Суть афоризма состояла в том, что о Фалесе из Милета рассказывали, будто голова его всегда была занята возвышенными мыслями, которые не давали ему замечать то, чем занимались обыкновенные люди, что происходило вокруг него. Взоры его всегда были обращены вверх, к звездам. Так, однажды вечером, прогуливаясь в окрестностях родного Милета, прародитель досократовской метафизики, привыкший пренебрегать тем, что у него под ногами, не заметил, как подошел к самому краю глубокой цистерны, оступился и грохнулся в воду. Тихий вечер огласился звонким смехом. То была молодая фригийская девушка-пастушка, гнавшая коз с пастбища в город. «Спрашивается, — закончил свою первую притчу Шестов, — кто же прав? Мудрец, не смотревший себе под ноги, или фригийская девушка, которой Фалес своей нарочитой слепотой дал повод звонко рассмеяться? История философии считает, что прав был Фалес; весьма возможно, однако, что мудрее мудреца из Милета оказалась смешливая пастушка, гнавшая на ночлег милетских коз».
«Ах, как замечательно! Как прекрасно!» — хлопала в ладоши восторженно, как маленькая, Плевицкая. Другие гости, специалисты по психоанализу и несогласные с ними приверженцы всякого рода синтезов, бормотали что-то про себя или на ухо ближайшего соседа. Но в общем-то гул голосов звучал одобрительно и уважительно. Хозяйка сияла, и даже немка-горничная обносила гостей пирожками, горделиво закинув голову с белой наколкой. Я окончательно рассердился. Как не раз до того и после, мне стало мерещиться, что все это дурной сон, в который я закинут по собственной непростительной неразборчивости. А Шестов продолжал читать.

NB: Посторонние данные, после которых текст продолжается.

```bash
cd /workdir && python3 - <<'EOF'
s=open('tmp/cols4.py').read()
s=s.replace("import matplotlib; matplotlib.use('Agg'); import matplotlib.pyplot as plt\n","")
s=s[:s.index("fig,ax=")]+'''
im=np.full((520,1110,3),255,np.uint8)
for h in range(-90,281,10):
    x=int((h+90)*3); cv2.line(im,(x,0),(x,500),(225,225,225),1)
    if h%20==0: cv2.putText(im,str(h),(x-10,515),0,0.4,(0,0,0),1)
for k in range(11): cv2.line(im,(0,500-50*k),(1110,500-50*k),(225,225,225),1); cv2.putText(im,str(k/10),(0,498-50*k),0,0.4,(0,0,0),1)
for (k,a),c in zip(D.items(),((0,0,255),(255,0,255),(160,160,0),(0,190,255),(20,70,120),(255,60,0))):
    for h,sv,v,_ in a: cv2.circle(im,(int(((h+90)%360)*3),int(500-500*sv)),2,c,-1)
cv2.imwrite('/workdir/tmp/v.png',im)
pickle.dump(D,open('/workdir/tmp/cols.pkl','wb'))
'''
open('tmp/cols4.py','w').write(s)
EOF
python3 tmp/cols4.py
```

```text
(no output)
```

От эллинов он перешел к иудеям, от досократовских философов к еврейским пророкам. Выходило, что Библию надо понимать дословно, что неразумно считать рассказы о чудесах — суеверием. Во всем этом были отзвуки первого афоризма: еще неизвестно, не окажется ли мудрость современной науки камнем преткновения на самом краю цистерны с живой водой. То-то будет смеху! Я рассеянно слушал и настойчиво внушал себе: «Надо объясниться…» Шестов между тем перекладывал листки справа налево, и когда они все оказались там в полном сборе, протянул правую ладонь с растопыренными пальцами в сторону слушателей, как бы внушая, что больше ничего не осталось, сами видите, пусто… Со всех сторон — возгласы одобрения. А сквозь шум и гул снова прокатился — в который раз! — круглый сочный голос Плевицкой: «Леонтий Исаакович, браво, бра-аво!» Хозяин предложил побеседовать. Воцарилось, как говорится, мертвое молчание. Переглядывались, улыбались. Может быть, не догадывались, о чем тут говорить, о чем тут вообще говорилось?! «Можно мне задать вопрос Льву Исааковичу?» — спросил я доктора Эйтингона. «Ах, какой храбрый», — ужаснулась Надежда Васильевна.
Мой вопрос состоял в том, правильно ли мое впечатление, что Лев Шестов как бы на стороне и заодно с насмешницей, простодушной пастушкой, и против мудрствующего, заглядывающегося на звезды чудака Фалеса? Однако если предпочесть здравый смысл метафизическому умозрению, то надо вспомнить и то, что «смеется тот, кто смеется последним». И разве отзвук смеха эллинской девушки дошел бы до нас и до Льва Исааковича, если бы ее смех был «последним», если бы за ним не последовала эллинская философия, ведущая свою родословную от Фалеса из Милета? А как это случилось? Погруженный в думы о единой сущности всех вещей, об их «αρχη»[759]
, Фалес споткнулся, упал в воду и, не отвлекаясь даже в столь жалком положении от своей высокой мысли, тут же открыл, что вода и есть та искомая первоначальная, изначальная сущность. Кто знает, не разразился ли он сам, на дне своего колодца, радостным смехом по поводу своей неожиданной находки? Как бы там ни было, находка его стала первым звеном дальнейшей цели подобных же догадок о единстве всего сущего, и смешное, на первый взгляд, приключение его, быть может, указывает на то, что если у человечества в целом нет счастья в поисках философской истины, то помогают ему несчастья отдельных рассеянных философов. Над кем же мы смеемся?